The story of Quantum Informatics is similar. Quantum mechanics was invented at the beginning of the 20th century and the modern form currently used is known since 1930. However, the idea that quantum mechanics can provide a computational advantage has been put forward much later. This idea emerged when physicists attempted to simulate the quantum mechanics on computers. When they tried it, they faced another problem. A single system (photon polarization) can be described by two complex numbers (the amplitude values of the vertical and horizontal components of polarization), whereas for n systems the number is represented by 2n rather than 2powerof(n) complex numbers, and additionally the measurement only reveals n bits. Physicists have developed closed-form solutions to overcome this problem and need a variety of estimation techniques in cases where the number of examined states increases.

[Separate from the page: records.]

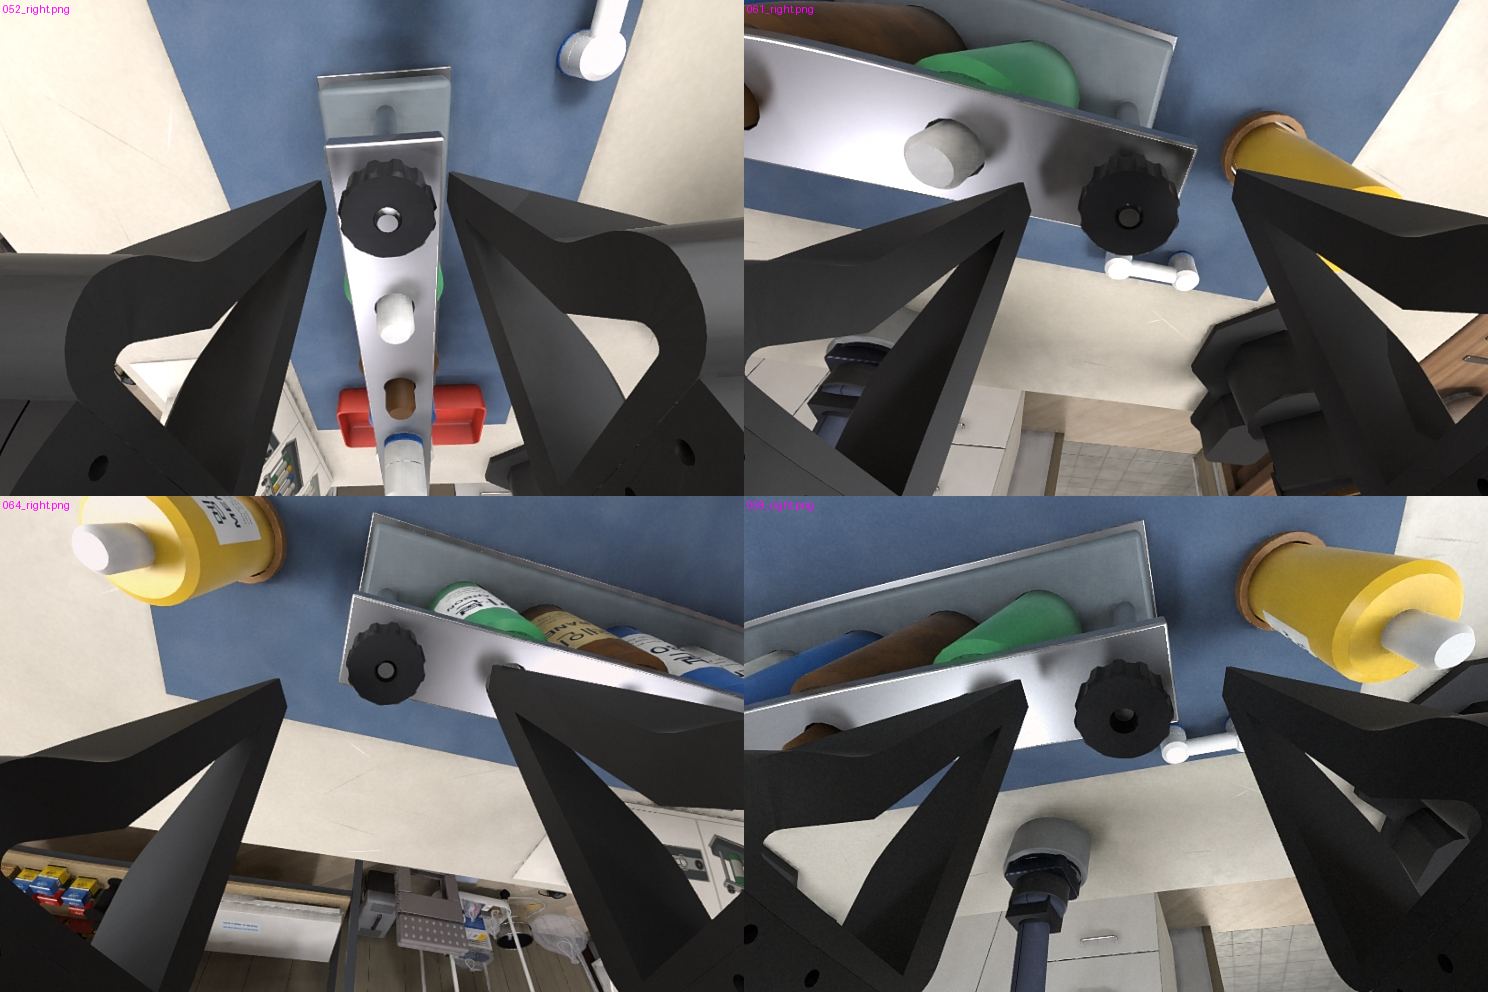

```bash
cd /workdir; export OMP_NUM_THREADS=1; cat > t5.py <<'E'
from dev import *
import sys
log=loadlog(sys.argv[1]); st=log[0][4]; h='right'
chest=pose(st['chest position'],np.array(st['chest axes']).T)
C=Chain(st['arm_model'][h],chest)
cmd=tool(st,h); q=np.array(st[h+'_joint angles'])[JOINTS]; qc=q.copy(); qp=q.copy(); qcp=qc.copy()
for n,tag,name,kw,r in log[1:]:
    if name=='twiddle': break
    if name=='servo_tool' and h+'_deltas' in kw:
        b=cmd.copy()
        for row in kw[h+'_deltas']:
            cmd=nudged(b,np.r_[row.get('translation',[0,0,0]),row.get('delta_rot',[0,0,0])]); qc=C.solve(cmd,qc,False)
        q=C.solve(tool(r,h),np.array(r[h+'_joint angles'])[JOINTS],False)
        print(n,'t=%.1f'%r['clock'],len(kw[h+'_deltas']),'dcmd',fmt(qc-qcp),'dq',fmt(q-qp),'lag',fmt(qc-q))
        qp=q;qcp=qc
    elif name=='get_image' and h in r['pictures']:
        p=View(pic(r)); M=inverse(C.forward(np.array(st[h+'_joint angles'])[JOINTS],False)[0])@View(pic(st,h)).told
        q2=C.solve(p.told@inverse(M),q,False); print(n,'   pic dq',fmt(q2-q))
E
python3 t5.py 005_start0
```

The exponential system state space of quantum mechanics has helped them to realize how large and interesting environments nature actually has in terms of computing science. Until then, the concepts of quantum mechanics that were difficult to explain were seen as restrictive items and deficiencies. For example, the Heisenberg Uncertainty Principle was often seen as a restriction on measures. The concept of entanglement as “quantum-based” or philosophy of quantum mechanics has not been studied in detail in terms of operation as much as quantum computation and quantum cryptography concepts were invented in the 1970s and 1980s.

In 1982, Richard Feynman introduced the concept of quantum information, or in other words, the use of quantum mechanical concepts in the field of computational science. The idea is that even if a quantum computer can be invented, it can simulate quantum mechanics much more effectively than conventional computers. This model was formalized by David Deutsch in 1985. It has also been shown for the first time by Deutsch (a computation of two-bit XOR values) that a quantum mechanical computer will run faster than a conventional computer. Similar studies have been shown to accelerate over time, for example, by Peter Shor in 1994 when the problem of integers division into multipliers can be done at polynomial time.

In the 1970s, it was suggested by Stephen Wiesner, then a Ph.D. student at that time, that Heisenberg’s restrictions on measurement could be used to prevent the learning of confidential messages, but the important scientific journals at that time rejected this work. This issue was first published in 1984 by Charles Bennett and Gilles Brassard as a quantum cryptographic structure. Until 1991, this study was not taken seriously in the scientific mosque until it was realized by them again. The most important discovery at this point is the formation of the infrastructure of quantum mechanics and quantum cryptography, which are described in the 1950s. It has also been shown that many problems related to the theory of information can be solved much faster by quantum mechanical concepts. Example, Grover’s search algorithm, etc. [1]

DWave is very active in this domain

Today, studies such as Google, Nasa, and many other prestigious universities and research institutes around the world are at full speed. Work on how to physically generate quantum computers has also accelerated in recent years.